僕は思う。周辺地域に住む人たちは、店が閉店して初めて、「好きだったのに」「すごく残念」と感じた。結局、失ったあとに相手の大切さがわかる“恋愛”みたいなもので、町の財産というのは失う前になんとか守り抜いていかないといけないのだ。復活した「まるきん」が目指すのは、日本一(つまり世界一)美味しいたい焼き屋! 人生を楽しむ人たちがあつまるサロン! 天草のカルチャーを創造するファクトリー! 若者たちが社会とつながり、未来を育む学校! 高齢者の生きがいを創出する拠点!である。そして第2、第3のまるきんが天草だけでなく、日本全国で出現すればいいな、と切に願う。
副業のメリットとは?
都心では副業可の企業もだいぶ増え、厚労省も副業や兼業を推進している。では、副業の良さとはなんだろうか。
振り返れば、テレビ番組の構成、執筆業、飲食業、大学教授、企業アドバイザー、地方創生など仕事が多岐にわたっている僕は、“副業だらけの人”という気がしないでもない(苦笑)。そんな僕が大きなメリットとして感じるのは、いろんな視点でものを考えられること。常に“究極の素人”でいられるといえばいいだろうか。立場が変われば、出会う人も変わるし、行ける場所も違ってくる。そのおかげで、アイデアが凝り固まらず、自由な発想をキープできるのはありがたいことだなと思う。
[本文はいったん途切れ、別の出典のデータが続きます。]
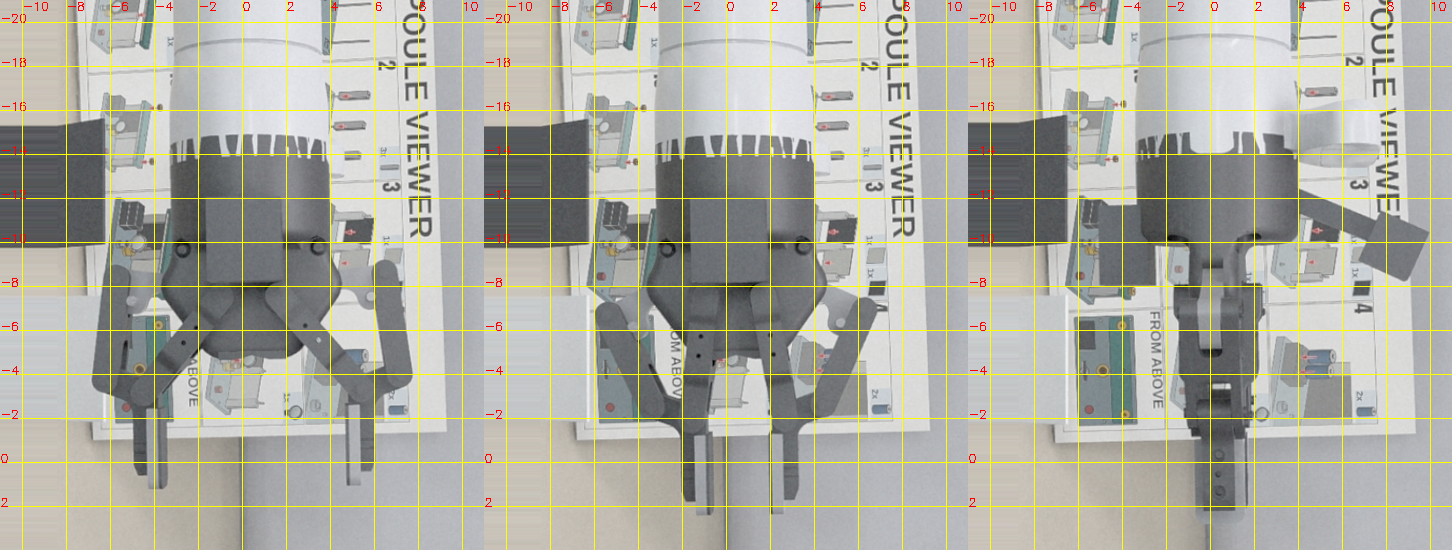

僕が大切にしている視点の変化があるので紹介したい。陶芸家の河井寛次郎が、昭和24年に雑誌『PHP』に寄せた「蝶が飛ぶ 葉っぱが飛ぶ」という短いエッセイがある。終戦間近、当時京都に住んでいた河井は、ある日山科へ向かうために峠を下り、途中の山桐の大木前で一休みした。ふと見ると、大きな木の葉がことごとく虫に喰われて丸坊主になっている。その姿を見て、「葉っぱが虫に喰われ、虫が葉っぱを喰う」
という痛ましい思いから、なぜか「虫は葉っぱに養われ、葉っぱは虫を養っている」という視点へと変わっていくのだ。何をどう見るかによって価値というのは変わる、ということを僕はこのエッセイから学んだ。
一方で、職人や料理人など、本業のみをとことん突き詰めていく人にも強く憧れる。理屈や理論だけではない、体に染み付いた何かによって、方法を補正し、新しい高みに向かう人は偉大だ。結局は「本業か副業か」ではなく、さまざまな働き方があっていいということだろう。
ところで、「観光協会を辞めて、たい焼き屋になる!」と高松君が奥さんとお嬢さんに告白できたのは、なんとプレオープンの2日前! 町の噂でなんとなく知っていたというふたりは「パパ、いつ言うんだろうね?」とずっと待っていたらしい(笑)。奥さんは最初こそ文句を言っていたようだが、いまでは「まるきん」を切り盛りする立派な女将さんとなった。女性の切り替えの早さ……いや、柔軟性の高さに、男性である僕たちは驚くばかりである。